Sylve, magnificent in her statuesque extensions and stalking, appears to be some kind of priestess calling up three types of couples: Fejoo and Molat, torquing against each other with wing-like arms; the powerfully dancing Frances Chung and Nedvigin starting out lyrically but becoming more dramatic. Tan and Luiz' build toward an emotional trajectory with him shaping her body and sailing her across the stage. Tan is the one who emerges with having, perhaps, undergone some kind of transfiguration herself.
It's no secret that Stravinsky is "Petrouchka's" real "choreographer". Benois and Fokine helped. A lot. But "Petrouchka's" soul is in the music, particularly when it is as masterfully performed as the SFB orchestra did under guest conductor Emil deCou.
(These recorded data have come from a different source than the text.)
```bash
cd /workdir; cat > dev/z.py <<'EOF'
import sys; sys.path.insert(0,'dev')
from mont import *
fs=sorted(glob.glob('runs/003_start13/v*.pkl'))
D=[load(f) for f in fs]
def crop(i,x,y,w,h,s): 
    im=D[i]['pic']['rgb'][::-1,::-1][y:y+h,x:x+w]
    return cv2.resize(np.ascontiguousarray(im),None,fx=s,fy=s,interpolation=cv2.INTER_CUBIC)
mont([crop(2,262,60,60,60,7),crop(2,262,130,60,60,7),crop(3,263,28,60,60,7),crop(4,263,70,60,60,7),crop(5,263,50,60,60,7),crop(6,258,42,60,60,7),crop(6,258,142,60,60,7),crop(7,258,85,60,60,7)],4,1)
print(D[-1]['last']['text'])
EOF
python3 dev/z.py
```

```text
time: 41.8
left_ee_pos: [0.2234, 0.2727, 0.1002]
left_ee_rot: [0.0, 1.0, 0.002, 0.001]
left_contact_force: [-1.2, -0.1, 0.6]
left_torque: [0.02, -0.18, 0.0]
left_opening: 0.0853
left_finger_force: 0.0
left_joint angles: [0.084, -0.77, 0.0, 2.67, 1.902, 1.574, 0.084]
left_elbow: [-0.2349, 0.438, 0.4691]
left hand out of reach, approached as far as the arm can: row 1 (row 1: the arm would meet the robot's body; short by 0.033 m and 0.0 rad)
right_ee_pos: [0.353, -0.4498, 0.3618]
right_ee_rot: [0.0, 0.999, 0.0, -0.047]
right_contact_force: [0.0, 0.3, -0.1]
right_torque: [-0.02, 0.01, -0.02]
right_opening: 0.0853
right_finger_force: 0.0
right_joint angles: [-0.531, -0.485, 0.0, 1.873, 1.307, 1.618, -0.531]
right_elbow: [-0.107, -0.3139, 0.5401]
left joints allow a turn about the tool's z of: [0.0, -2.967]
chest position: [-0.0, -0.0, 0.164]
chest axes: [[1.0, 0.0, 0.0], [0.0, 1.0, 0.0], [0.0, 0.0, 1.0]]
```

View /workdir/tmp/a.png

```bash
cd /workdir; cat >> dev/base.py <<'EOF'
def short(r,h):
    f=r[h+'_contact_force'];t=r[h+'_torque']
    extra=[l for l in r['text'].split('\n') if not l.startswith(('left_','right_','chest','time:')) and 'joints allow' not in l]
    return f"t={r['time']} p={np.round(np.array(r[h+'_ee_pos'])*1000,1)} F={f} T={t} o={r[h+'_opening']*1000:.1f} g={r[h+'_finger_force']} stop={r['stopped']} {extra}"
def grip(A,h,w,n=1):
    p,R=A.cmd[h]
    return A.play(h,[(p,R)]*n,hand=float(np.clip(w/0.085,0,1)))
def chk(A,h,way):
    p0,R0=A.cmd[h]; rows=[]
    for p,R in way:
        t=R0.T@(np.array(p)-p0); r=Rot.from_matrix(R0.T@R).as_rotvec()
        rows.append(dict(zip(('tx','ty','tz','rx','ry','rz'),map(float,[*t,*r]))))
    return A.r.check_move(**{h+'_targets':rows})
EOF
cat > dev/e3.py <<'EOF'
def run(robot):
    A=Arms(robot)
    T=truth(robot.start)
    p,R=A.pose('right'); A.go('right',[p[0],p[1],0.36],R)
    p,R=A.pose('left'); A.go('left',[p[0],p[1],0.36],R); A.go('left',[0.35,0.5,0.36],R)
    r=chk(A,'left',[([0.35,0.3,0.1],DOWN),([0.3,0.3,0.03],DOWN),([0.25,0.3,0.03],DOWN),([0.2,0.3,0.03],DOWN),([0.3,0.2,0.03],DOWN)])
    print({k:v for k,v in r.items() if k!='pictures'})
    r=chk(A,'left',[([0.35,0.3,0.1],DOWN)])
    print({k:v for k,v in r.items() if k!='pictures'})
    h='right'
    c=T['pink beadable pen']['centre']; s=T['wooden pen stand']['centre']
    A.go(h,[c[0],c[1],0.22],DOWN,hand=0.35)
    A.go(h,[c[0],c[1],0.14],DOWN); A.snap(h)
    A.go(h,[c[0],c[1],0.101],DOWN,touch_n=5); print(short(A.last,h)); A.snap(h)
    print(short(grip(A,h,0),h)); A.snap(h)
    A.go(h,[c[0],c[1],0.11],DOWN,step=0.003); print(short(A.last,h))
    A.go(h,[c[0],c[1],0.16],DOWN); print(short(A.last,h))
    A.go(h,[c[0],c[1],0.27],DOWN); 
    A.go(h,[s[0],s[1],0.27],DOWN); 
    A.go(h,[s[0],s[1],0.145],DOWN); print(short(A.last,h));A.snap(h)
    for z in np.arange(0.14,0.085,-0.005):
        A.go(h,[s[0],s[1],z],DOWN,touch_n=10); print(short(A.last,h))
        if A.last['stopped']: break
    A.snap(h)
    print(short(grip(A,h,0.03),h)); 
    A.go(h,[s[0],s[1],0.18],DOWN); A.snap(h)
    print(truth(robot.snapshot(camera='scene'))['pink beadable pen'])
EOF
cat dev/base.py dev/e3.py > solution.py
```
In this year's reprise, "Petrouchka" has jelled. The flow within the initial festivities was better shaped. Individual incidents -- flirtatious gypsies, Hopak-dancing grooms, an assertive merchant, drunken coachmen- -- are spotlighted and then smoothly melt into the crowd. Later on as the tensions rise, the emerging sense of anarchy even begins to affect the demure nursemaids. So when these odd animal creatures, brought on by the boisterous, high-leaping devil (Diego Cruz) appear, doom -- fulfilled by Petrouchka's death -- becomes a possibility. "Petrouchka" demands a common purpose from the ensemble. As coached by Isabelle Fokine, the SFB dancers brought conviction to the ebb and flow of these Shrove Tuesday festivities.
At times Molat's finely detailed Petrouchka seemed to have his soul in his hands -- clumsy inarticulate paws which reach out and find nothing to hold. With his flopping, collapsing legs and a mask-like face, Molat's impeccable interpretation brought to life both a puppet and an eternal loser. You couldn't help but admire Clara Blanco's Ballerina. Every stiff little step was carefully measured by feet clad in red toe shoes that looked painted on. Daniel Deivison-Oliveira's voracious Moor affected the appropriate mix of dim-wittedness and brutality. Seeing him hug that coconut was thoroughly disgusting.